Feeding Google’s data beast
Google’s vp and gm, buying, analytics and measurement for Google Ads, Vidhya Srinivasan wrote in a Sept. 27 blog post that the modeled measurement technique it aims to use to replace last-click attribution “uses advanced machine learning to more accurately understand how each marketing touchpoint contributed to a conversion, all while respecting user privacy.” But Google relies on the identifiable data it has about its vast user base to help improve the accuracy of its modeled measurement approach. “Our high signed-in user base allows our sophisticated modeling techniques to operate independent of cookies or other identifiers since we can infer a rich set of behavioral dataset[s] across a representative set of opted-in users,” the company notes in documentation about how modeled conversion tracking works.
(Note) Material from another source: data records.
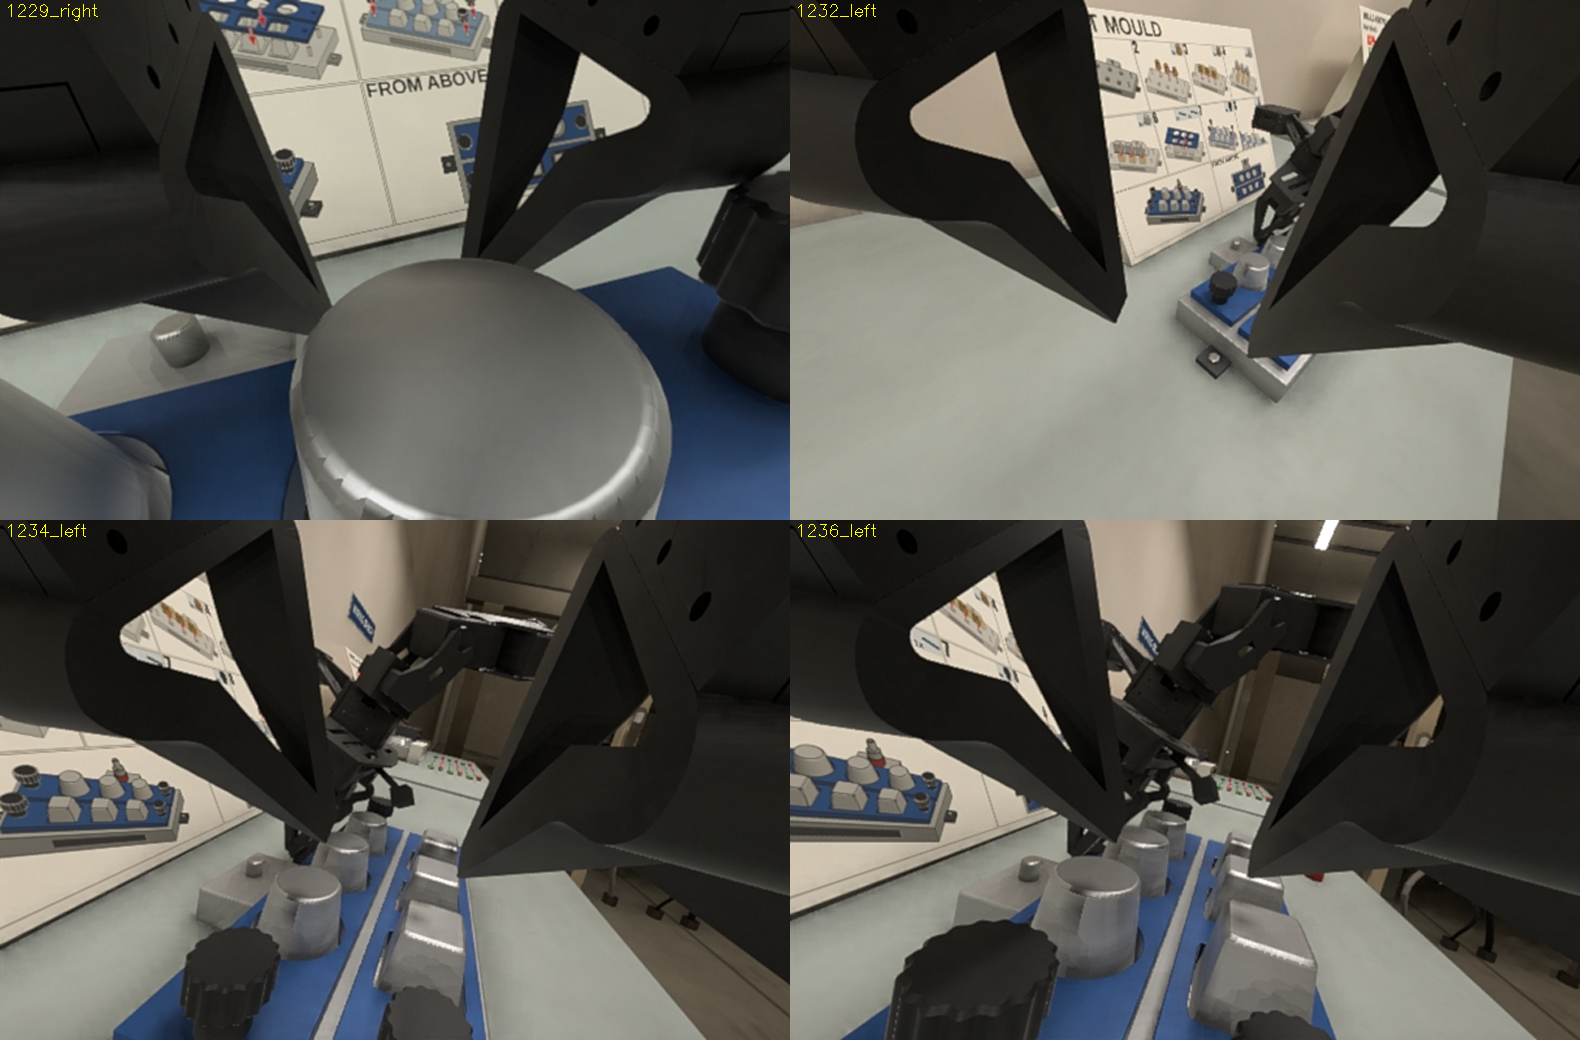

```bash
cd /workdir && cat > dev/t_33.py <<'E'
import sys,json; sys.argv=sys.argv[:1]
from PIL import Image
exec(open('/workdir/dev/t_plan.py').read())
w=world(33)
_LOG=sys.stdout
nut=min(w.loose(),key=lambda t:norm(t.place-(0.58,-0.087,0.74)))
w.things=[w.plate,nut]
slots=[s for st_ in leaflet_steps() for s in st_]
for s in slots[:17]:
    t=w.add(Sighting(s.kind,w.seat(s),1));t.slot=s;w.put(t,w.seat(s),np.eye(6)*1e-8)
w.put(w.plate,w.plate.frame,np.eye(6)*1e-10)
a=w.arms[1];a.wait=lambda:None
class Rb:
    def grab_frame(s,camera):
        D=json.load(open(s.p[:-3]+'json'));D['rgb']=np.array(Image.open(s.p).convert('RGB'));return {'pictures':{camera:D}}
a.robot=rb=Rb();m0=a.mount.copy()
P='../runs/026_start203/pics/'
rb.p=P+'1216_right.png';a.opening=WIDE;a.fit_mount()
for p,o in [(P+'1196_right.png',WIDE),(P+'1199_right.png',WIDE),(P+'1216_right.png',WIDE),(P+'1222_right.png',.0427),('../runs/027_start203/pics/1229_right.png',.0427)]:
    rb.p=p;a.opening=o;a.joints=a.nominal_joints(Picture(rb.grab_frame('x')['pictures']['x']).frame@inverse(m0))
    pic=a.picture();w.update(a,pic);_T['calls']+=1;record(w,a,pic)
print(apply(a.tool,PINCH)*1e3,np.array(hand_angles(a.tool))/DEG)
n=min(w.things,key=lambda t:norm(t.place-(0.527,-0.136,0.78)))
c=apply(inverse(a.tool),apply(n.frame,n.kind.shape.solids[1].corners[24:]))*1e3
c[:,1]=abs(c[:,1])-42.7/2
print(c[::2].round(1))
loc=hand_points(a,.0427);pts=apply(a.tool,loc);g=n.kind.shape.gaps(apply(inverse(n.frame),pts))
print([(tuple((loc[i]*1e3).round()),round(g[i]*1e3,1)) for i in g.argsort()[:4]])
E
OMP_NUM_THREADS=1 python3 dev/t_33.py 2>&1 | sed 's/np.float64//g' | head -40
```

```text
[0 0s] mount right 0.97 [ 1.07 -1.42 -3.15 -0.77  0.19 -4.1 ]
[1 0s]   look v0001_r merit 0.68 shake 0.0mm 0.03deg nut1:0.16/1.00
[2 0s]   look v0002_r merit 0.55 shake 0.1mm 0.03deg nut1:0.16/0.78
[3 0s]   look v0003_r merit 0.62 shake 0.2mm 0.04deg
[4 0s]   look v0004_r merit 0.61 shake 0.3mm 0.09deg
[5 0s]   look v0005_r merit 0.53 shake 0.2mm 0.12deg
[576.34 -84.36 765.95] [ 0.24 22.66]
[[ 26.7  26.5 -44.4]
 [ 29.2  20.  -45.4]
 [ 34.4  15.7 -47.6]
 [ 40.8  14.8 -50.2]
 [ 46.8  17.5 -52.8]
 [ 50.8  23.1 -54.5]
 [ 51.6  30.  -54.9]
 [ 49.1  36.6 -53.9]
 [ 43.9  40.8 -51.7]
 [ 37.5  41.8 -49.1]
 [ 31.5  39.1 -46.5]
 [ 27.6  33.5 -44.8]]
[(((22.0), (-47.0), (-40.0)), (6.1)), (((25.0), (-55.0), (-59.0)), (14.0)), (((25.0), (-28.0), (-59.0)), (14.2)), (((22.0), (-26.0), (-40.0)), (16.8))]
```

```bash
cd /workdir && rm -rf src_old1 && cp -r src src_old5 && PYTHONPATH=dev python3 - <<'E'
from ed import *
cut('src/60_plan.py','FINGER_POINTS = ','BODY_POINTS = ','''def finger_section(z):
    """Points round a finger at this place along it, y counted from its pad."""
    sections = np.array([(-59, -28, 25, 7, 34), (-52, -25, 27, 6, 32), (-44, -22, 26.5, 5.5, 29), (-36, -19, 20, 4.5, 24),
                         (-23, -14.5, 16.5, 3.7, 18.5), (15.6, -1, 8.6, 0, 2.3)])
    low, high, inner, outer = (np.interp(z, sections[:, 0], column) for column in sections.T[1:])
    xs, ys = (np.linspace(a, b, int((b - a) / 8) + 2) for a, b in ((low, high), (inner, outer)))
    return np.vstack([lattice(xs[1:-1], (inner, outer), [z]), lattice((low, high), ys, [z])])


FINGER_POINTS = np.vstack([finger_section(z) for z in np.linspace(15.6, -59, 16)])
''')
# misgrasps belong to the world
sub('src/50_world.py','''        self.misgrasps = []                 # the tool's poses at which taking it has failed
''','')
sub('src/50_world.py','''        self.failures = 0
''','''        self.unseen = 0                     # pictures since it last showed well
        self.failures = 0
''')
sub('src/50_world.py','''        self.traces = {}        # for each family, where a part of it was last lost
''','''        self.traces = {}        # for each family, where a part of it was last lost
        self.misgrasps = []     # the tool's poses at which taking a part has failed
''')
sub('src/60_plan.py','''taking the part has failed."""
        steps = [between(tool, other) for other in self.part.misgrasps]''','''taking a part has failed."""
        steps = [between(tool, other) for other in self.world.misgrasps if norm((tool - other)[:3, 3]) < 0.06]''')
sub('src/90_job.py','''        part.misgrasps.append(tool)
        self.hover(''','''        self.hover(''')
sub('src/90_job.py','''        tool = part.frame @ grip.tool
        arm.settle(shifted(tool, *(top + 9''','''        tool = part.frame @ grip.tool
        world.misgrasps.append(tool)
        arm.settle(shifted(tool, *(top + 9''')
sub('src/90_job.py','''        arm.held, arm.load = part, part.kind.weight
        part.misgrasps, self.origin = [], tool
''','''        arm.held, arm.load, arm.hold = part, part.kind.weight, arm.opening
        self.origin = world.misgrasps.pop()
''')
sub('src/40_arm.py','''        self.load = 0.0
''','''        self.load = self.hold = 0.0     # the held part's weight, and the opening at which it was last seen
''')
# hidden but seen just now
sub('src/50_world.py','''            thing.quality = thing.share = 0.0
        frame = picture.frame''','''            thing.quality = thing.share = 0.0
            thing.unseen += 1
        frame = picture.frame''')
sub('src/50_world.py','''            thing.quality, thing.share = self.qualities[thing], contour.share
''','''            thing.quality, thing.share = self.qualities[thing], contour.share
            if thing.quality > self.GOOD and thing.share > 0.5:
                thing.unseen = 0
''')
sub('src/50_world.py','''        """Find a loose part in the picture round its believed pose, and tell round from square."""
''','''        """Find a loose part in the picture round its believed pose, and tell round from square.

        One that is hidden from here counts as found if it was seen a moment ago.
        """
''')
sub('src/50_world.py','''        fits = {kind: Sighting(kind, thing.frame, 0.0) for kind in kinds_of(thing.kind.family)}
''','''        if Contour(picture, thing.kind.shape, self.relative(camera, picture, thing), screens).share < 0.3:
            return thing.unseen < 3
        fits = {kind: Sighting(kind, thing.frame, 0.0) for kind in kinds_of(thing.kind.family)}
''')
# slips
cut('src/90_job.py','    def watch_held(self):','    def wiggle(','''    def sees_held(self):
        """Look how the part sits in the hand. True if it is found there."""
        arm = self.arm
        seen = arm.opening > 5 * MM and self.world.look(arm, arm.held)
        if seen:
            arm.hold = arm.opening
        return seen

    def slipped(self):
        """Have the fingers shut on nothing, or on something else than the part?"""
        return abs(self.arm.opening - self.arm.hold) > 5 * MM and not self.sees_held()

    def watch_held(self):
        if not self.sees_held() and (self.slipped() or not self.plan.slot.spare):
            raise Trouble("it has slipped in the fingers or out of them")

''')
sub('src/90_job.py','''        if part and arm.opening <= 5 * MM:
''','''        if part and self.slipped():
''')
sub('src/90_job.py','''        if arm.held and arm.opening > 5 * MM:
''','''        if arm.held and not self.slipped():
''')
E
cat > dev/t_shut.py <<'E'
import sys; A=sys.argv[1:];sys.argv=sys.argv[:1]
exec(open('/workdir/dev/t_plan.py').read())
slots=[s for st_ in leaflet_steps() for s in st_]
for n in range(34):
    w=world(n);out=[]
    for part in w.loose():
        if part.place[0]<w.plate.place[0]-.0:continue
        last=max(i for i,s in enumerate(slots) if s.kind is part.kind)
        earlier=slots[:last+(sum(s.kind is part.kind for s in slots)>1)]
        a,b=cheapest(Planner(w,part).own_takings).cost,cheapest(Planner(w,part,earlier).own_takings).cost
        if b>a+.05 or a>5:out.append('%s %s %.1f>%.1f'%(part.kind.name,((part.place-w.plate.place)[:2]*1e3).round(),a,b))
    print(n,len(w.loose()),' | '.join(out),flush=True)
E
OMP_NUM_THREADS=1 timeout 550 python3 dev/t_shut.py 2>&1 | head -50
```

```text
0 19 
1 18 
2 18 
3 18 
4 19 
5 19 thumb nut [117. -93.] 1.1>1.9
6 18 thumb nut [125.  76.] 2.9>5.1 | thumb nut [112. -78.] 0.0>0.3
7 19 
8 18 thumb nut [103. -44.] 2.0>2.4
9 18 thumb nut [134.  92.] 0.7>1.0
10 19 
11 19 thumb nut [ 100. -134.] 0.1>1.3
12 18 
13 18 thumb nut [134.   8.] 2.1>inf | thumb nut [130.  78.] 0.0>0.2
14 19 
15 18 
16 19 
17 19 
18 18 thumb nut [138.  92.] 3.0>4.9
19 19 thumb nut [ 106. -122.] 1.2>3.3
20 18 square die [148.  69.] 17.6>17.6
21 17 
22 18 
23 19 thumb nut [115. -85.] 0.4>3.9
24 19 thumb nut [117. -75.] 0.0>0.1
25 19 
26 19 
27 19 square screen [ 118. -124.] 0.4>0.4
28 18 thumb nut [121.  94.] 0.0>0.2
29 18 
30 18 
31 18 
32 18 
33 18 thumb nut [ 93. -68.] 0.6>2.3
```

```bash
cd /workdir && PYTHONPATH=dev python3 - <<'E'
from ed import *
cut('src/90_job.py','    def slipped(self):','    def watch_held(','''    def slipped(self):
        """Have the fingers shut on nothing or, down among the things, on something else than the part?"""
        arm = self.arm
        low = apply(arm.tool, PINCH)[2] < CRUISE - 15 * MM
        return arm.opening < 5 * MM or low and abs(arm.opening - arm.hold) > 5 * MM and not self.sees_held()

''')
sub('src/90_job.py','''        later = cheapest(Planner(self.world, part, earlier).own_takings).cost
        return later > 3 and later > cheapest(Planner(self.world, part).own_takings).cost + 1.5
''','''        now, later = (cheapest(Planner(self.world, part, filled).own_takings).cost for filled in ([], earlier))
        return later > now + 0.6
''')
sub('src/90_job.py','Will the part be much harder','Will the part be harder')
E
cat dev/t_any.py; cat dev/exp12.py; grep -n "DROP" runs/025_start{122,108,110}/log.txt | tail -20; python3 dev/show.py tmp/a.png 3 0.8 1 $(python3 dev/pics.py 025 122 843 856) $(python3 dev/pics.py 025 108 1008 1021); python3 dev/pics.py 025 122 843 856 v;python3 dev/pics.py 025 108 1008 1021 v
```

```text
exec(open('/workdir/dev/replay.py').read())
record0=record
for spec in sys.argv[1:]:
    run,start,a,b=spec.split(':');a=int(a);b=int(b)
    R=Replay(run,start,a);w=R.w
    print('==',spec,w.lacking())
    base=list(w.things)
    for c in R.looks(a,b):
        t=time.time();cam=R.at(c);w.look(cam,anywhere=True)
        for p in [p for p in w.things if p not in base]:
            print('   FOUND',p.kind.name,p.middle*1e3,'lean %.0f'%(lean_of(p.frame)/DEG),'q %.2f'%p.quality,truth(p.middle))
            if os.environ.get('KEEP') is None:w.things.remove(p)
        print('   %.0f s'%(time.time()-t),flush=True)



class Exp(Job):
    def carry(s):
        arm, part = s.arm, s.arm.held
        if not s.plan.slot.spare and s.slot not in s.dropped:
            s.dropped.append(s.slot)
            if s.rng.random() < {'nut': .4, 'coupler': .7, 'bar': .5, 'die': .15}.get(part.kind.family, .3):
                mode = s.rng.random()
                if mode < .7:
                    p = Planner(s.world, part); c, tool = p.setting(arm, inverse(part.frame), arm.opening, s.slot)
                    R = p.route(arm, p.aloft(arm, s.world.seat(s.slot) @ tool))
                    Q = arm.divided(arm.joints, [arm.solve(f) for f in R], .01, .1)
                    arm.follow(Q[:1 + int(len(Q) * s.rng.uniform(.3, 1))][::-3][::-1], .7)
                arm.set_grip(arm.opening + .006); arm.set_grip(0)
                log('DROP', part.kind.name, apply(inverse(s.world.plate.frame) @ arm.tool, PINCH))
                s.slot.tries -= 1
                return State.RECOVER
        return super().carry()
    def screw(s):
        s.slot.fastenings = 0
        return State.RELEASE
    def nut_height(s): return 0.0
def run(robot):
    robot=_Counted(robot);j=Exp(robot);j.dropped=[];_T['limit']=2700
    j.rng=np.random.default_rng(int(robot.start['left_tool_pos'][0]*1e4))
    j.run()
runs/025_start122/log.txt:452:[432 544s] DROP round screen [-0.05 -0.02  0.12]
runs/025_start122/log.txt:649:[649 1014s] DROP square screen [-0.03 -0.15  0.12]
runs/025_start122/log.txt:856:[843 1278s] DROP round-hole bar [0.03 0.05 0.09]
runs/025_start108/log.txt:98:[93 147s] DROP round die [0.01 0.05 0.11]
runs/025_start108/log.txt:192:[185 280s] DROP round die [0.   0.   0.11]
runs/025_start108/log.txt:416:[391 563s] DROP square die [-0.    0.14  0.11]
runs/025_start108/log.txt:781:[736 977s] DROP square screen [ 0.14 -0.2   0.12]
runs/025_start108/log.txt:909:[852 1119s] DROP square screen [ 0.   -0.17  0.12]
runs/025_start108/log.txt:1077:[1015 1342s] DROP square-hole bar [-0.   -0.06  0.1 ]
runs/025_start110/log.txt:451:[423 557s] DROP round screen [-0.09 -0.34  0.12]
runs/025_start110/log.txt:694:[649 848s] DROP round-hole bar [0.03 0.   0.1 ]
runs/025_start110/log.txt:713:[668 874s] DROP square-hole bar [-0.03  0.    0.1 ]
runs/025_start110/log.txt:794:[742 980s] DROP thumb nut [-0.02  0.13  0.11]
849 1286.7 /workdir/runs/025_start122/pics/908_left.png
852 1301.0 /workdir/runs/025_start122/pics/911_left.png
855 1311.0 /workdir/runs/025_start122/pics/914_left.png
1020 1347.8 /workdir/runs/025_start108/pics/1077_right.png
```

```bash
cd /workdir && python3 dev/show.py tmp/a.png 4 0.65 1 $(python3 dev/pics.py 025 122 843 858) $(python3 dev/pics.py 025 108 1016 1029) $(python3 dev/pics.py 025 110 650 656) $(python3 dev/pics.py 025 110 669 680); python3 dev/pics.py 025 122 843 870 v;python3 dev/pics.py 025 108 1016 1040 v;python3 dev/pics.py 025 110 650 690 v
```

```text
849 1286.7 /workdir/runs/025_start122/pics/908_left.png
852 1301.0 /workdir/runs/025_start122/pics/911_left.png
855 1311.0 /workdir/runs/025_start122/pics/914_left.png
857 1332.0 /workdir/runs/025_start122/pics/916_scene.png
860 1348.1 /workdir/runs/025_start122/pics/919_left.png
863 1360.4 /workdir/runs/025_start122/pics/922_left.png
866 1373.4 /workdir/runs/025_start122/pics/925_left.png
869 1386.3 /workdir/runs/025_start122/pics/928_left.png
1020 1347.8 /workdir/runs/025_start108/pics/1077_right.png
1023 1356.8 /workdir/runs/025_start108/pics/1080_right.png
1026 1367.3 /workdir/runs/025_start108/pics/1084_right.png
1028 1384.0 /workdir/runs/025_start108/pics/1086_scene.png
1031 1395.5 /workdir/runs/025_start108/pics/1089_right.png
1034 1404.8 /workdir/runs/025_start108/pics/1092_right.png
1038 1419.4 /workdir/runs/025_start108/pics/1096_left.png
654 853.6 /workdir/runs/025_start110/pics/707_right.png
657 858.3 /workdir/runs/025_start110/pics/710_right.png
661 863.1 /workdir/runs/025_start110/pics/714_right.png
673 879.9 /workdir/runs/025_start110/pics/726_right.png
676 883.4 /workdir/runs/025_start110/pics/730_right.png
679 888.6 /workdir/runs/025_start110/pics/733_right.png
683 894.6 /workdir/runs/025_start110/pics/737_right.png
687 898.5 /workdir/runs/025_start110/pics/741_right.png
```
Meanwhile like Facebook and other companies, Google is trying to maintain advertisers’ ability to track and retarget people across websites and directly measure campaign performance as third-party cookies die out and Apple implements stricter data privacy controls. So, while Google touts the privacy-related aspects of its modeled measurement, it aims to gobble up more and more customer data from advertisers, not only to directly measure logged-in users, but to feed its bidding and measurement models. Indeed, the company itself says in its conversion tracking documentation that “The more observable data, the better the model quality,” and it is encouraging advertisers to help it get that observable data. One way is through its “enhanced conversions” measurement process, which requires advertisers to supply first-party customer data such as email addresses, names, home addresses, and phone numbers.
A Google spokesperson told Digiday its enhanced conversions method only uses data that has been consented and provided to the advertiser and is in line with the company’s commitment to privacy-centric measurement solutions.
But others question the privacy commitment. “Historically, you couldn’t quite share user data with Google in such a manner,” said Divecha, who added, “‘Enhanced’ conversions almost feel like a step backwards from a privacy point of view.”
Google’s modeled approach helps simplify measurement, “particularly for smaller advertisers who may not have enough data to build reliable data-driven models,” said Steve Zisk, senior product marketing manager at customer data platform firm Redpoint Global. “But this ‘simplicity’ serves Google itself as much as the customer, providing a larger set of data for Google’s algorithms.”
And, as advertisers rely on Google to build accurate models to measure their ads, they also have to trust those modeled numbers. Advertisers should use caution and consider even some basic means of validating them using other information when looking to Google as the be-all-end-all performance barometer, said Richardson.
“Ideally,” said Zisk, “Google would increase transparency by showing how different aspects of customer journeys contribute to conversions, and how their models can accurately reflect actual journeys and conversions.”